Document Type

Article

Publication Date

2003

Abstract

In this article, the author argues that the concept of "judicial independence" has served more as an object of rhetoric than it has of sustained study. He views the scholarly literatures that treat it as ships passing in the night, each subject to weaknesses that reflect the needs and fashions of the discipline, but all tending to ignore courts other than the Supreme Court of the United States. Seeking both greater rigor and greater flexibility than one usually finds in public policy debates about, and in the legal and political science literatures on, judicial independence, the author attributes much of the difficulty to three fundamental shortcomings, the failure to recognize that (1) judicial independence is not an end of government but a means to an end (or ends), (2) judicial independence and judicial accountability are not discrete concepts at war with one another, but rather complementary concepts that can and should be regarded as allies, and (3) judicial independence is not a monolith.

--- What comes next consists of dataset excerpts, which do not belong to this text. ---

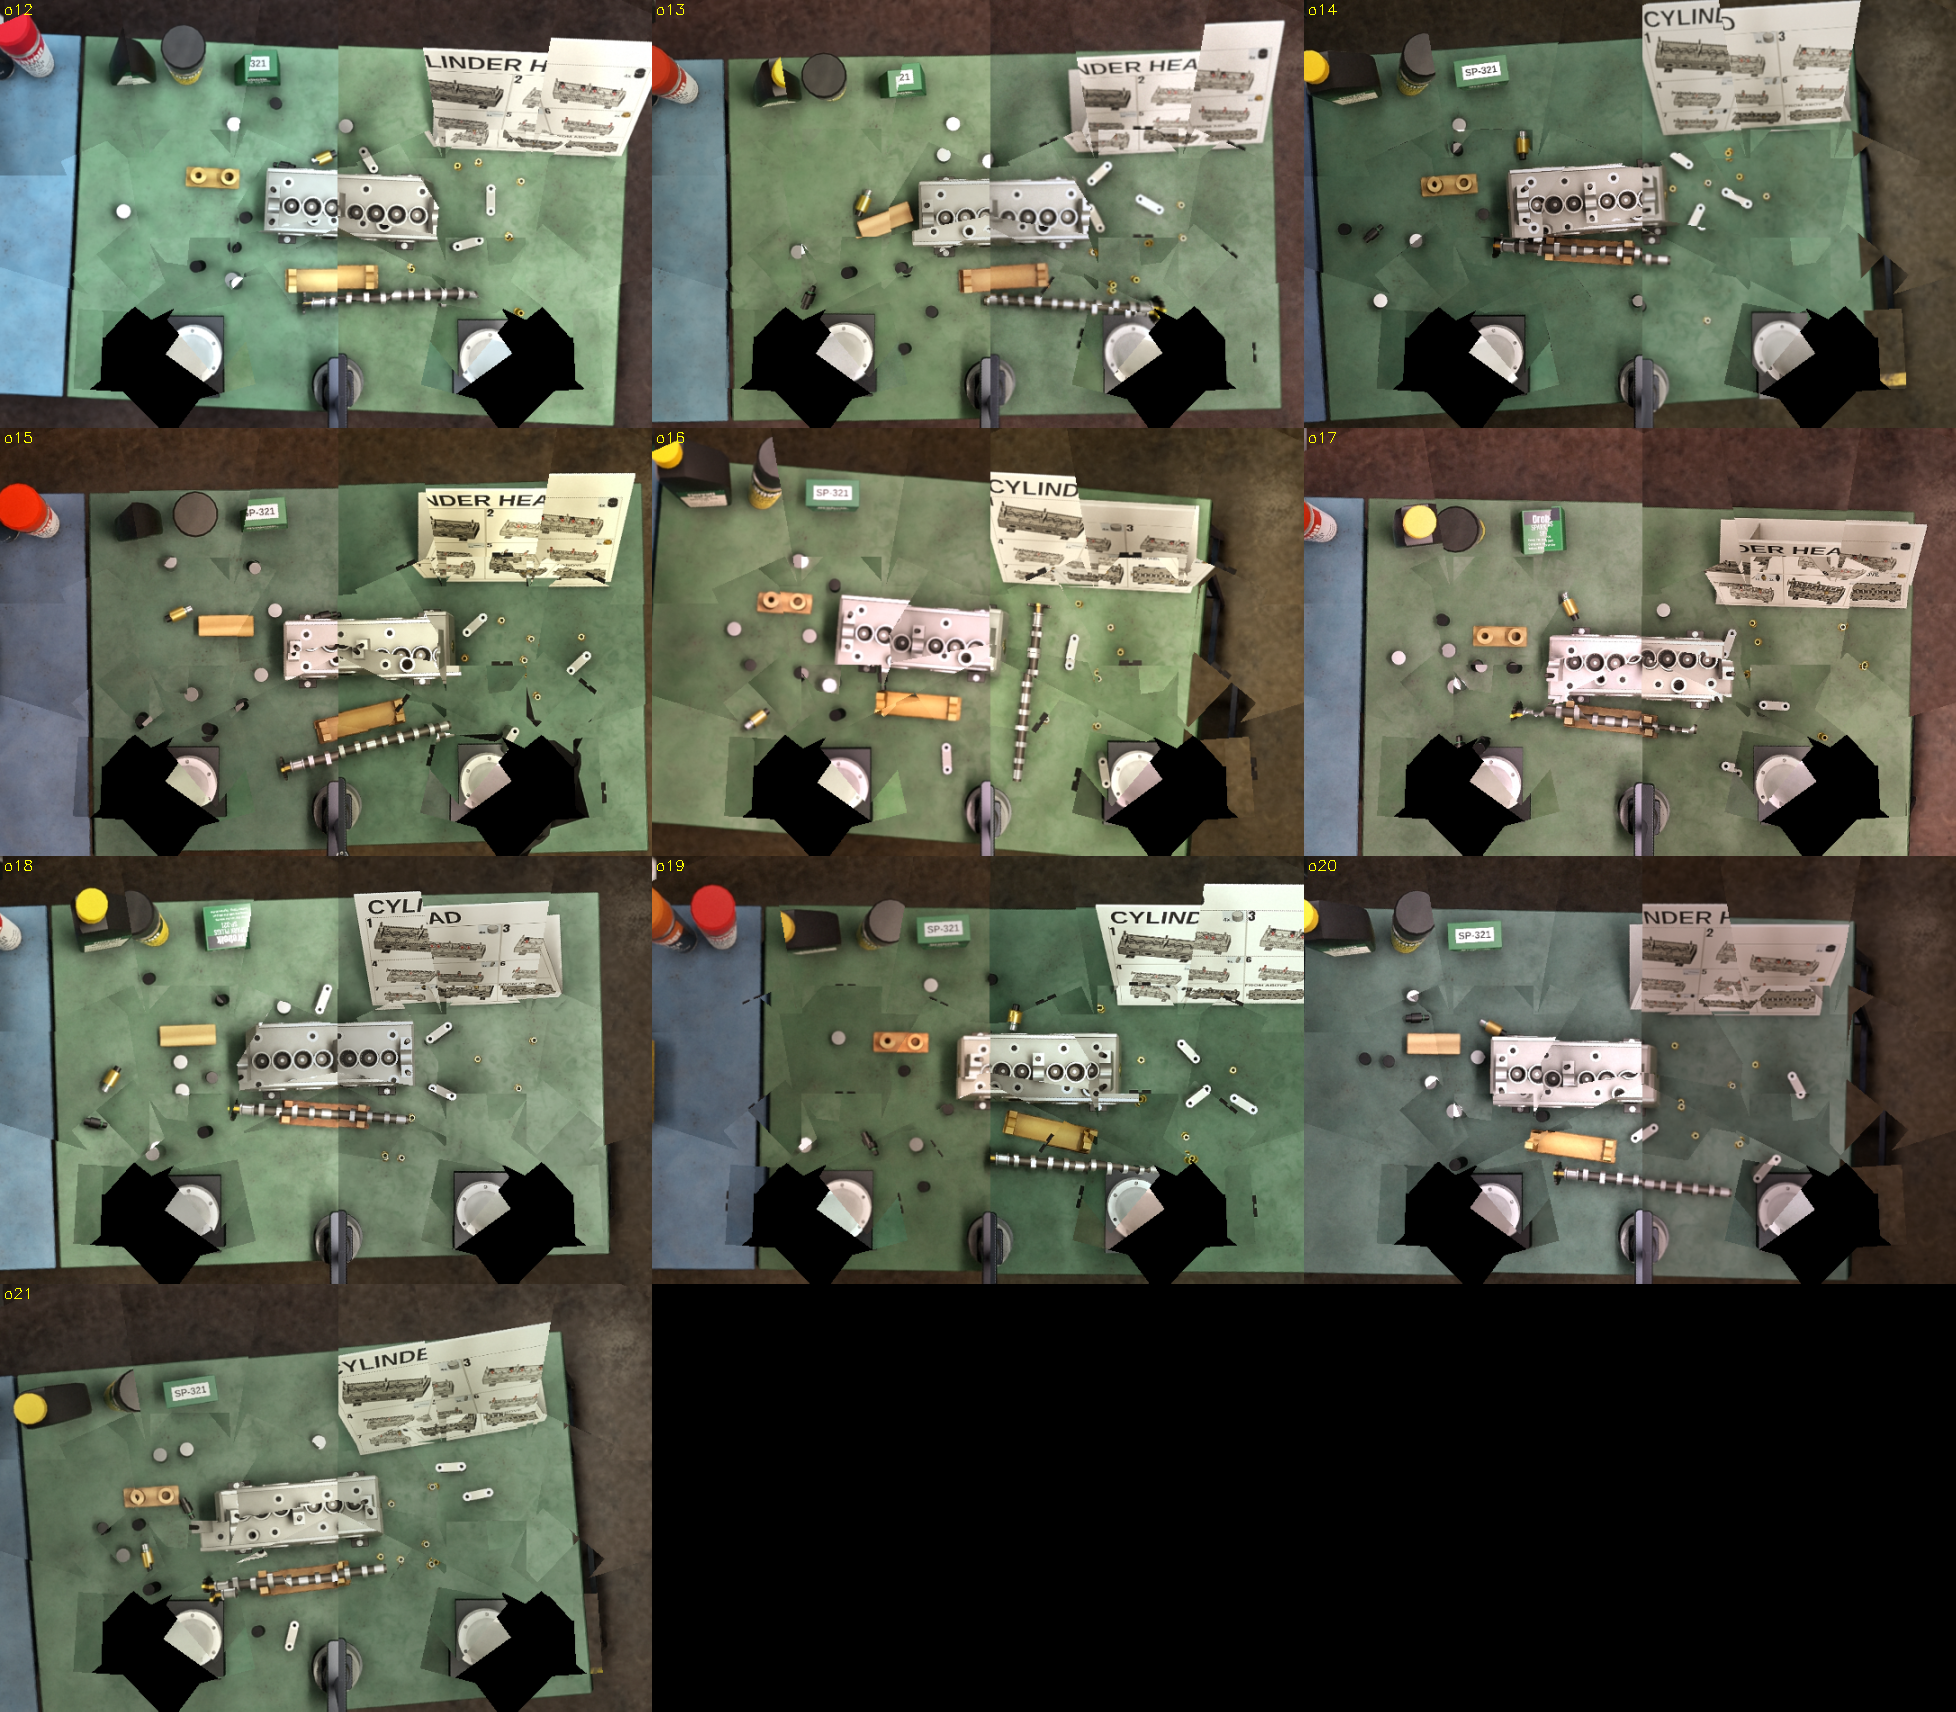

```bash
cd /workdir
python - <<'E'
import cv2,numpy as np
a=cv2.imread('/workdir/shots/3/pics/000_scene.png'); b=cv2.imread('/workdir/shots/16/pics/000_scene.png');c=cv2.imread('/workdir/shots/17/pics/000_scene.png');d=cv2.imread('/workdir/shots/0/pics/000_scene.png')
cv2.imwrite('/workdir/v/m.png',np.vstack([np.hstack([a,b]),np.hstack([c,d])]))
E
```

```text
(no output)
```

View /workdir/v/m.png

The author shows how the instrnmental approach key to recognizing the first shortcoming also helps to grasp the second and third, and he explores the implications of each for the additional research that judicial independence needs and deserves. That research, he argues, should no longer ignore state courts or lower federal courts, and neither should it ignore changes in attitudes towards, or in the practical circumstances of, contemporary law and lawmaking. Recognizing that attention to the different functions that courts perform, even within the same system, may lead one to consider whether they should be subject to different arrangements concerning judicial independence (and accountability), the author suggests a number of inquiries that might profitably inform the answers to such questions.

Comments

64 Ohio St. L.J. 323 (2003).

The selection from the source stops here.